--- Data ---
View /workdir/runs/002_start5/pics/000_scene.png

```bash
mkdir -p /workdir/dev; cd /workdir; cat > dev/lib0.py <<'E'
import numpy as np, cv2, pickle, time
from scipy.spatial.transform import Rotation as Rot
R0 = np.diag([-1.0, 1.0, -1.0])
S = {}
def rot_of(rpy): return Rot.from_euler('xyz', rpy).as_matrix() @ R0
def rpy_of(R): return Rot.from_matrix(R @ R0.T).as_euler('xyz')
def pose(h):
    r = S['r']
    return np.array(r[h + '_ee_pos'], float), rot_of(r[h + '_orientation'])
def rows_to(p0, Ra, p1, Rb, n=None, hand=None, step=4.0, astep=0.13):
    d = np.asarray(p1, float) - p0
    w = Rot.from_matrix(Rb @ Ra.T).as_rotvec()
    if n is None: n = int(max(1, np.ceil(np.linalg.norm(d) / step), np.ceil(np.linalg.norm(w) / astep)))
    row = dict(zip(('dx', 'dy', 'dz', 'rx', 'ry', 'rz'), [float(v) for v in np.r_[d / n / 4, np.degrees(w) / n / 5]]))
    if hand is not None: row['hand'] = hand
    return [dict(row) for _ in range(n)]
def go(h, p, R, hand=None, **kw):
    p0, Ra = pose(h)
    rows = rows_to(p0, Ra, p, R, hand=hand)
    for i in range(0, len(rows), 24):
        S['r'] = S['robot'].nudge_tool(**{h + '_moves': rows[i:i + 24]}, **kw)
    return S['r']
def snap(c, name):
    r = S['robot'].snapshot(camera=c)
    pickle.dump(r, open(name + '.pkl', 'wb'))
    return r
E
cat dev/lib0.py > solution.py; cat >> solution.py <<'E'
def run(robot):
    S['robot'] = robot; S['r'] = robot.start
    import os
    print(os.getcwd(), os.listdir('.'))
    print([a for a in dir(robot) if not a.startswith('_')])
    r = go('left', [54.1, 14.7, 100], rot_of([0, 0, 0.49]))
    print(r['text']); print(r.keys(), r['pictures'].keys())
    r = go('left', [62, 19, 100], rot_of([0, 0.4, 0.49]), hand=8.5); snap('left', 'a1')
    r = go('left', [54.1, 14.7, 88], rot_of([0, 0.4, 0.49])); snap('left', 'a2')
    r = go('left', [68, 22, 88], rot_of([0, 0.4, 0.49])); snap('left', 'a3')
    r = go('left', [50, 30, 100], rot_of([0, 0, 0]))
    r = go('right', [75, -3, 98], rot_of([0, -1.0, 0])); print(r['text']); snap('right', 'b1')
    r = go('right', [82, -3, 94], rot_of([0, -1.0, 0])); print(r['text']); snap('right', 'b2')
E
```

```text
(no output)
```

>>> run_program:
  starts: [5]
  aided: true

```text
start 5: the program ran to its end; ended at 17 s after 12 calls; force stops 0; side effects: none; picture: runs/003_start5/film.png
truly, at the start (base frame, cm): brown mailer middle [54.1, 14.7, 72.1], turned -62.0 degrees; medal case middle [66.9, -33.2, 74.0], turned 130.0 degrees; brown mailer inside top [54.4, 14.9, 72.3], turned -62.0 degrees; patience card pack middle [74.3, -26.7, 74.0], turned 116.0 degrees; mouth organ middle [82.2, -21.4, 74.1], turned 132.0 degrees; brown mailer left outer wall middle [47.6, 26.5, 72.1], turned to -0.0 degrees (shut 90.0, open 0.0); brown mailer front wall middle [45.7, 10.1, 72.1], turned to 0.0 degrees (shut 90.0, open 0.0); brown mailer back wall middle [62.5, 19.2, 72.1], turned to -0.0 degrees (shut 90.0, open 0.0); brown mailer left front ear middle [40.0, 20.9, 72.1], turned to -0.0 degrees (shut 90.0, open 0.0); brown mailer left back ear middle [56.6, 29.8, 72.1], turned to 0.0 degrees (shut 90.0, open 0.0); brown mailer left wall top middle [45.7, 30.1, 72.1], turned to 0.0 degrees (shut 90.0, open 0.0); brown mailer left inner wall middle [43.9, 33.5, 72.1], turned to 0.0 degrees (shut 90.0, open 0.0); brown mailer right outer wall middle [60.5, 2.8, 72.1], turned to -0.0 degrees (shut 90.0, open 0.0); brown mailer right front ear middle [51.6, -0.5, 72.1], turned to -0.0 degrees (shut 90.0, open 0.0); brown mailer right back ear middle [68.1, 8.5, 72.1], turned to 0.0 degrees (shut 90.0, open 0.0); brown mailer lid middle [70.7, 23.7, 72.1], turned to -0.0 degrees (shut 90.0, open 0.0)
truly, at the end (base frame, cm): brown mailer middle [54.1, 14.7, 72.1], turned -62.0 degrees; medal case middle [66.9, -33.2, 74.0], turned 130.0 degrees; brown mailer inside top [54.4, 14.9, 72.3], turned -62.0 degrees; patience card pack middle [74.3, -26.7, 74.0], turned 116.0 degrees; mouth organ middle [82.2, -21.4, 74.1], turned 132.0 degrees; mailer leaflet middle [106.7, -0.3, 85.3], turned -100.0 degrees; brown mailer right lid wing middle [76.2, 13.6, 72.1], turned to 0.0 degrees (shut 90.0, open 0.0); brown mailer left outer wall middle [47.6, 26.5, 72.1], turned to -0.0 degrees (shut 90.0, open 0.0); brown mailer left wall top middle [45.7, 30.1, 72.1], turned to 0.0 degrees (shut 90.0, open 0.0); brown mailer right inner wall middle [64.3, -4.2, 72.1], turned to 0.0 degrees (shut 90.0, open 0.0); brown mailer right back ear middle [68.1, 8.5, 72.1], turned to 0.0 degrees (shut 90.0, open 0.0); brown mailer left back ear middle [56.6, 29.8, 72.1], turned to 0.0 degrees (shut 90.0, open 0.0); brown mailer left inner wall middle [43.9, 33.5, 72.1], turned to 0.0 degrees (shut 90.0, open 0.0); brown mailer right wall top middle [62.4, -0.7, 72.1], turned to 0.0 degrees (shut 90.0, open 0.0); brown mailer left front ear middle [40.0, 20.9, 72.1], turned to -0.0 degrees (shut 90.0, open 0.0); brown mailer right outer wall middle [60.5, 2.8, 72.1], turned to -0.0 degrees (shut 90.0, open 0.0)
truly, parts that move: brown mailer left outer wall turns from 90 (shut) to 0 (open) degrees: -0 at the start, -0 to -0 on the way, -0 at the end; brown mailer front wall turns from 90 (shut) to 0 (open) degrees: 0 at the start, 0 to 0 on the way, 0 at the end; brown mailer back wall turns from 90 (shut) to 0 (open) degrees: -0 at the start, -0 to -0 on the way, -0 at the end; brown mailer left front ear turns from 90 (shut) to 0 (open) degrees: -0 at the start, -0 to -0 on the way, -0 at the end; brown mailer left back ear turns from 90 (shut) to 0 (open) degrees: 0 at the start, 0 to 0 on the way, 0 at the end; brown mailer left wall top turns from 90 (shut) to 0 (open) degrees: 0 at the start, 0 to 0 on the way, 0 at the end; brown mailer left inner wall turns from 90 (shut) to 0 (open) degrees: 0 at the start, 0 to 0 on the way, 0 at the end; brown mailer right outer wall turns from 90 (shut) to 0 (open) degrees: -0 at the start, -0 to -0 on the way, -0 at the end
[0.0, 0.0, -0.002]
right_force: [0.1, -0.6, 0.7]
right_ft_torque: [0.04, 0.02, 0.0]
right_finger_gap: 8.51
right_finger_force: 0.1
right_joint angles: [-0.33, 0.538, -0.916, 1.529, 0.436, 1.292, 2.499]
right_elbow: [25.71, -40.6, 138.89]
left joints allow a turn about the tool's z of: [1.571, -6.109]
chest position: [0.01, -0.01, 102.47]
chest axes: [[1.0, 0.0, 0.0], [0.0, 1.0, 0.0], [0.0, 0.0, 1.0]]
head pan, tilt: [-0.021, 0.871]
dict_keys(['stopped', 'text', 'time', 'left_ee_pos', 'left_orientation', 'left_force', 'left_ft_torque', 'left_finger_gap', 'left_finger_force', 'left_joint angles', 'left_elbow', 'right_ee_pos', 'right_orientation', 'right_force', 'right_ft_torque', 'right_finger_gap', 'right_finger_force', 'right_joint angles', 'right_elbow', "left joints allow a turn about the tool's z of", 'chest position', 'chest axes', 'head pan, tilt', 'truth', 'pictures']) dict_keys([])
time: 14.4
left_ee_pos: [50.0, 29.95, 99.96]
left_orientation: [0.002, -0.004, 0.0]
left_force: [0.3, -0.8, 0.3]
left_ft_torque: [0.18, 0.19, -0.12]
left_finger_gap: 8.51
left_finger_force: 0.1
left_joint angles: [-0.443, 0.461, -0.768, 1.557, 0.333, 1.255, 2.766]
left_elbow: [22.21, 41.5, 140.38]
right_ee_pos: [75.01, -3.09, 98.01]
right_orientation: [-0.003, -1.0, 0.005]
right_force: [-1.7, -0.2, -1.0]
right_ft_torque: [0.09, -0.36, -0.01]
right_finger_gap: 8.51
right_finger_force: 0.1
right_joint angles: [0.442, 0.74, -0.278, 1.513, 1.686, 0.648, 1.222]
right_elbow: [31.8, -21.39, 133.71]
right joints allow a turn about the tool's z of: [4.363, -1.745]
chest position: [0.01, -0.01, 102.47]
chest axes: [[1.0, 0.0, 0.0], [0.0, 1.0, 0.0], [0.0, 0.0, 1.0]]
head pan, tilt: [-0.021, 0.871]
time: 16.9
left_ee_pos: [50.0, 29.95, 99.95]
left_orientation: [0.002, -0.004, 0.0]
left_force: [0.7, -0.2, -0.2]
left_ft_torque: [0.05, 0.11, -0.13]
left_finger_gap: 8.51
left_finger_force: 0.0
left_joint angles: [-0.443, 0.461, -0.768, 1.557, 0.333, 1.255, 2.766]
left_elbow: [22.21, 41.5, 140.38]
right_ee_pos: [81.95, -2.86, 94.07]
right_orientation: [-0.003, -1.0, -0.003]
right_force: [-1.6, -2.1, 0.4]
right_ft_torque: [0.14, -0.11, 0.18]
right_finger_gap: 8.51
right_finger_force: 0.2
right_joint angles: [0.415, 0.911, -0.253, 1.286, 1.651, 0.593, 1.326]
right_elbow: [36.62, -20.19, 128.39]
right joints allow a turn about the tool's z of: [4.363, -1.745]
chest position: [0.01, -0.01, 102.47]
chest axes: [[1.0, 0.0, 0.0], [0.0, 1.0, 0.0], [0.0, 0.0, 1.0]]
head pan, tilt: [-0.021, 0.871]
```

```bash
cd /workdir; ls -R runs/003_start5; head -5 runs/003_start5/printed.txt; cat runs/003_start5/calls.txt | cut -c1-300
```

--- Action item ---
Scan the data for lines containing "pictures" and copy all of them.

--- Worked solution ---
    print(r['text']); print(r.keys(), r['pictures'].keys())
dict_keys(['stopped', 'text', 'time', 'left_ee_pos', 'left_orientation', 'left_force', 'left_ft_torque', 'left_finger_gap', 'left_finger_force', 'left_joint angles', 'left_elbow', 'right_ee_pos', 'right_orientation', 'right_force', 'right_ft_torque', 'right_finger_gap', 'right_finger_force', 'right_joint angles', 'right_elbow', "left joints allow a turn about the tool's z of", 'chest position', 'chest axes', 'head pan, tilt', 'truth', 'pictures']) dict_keys([])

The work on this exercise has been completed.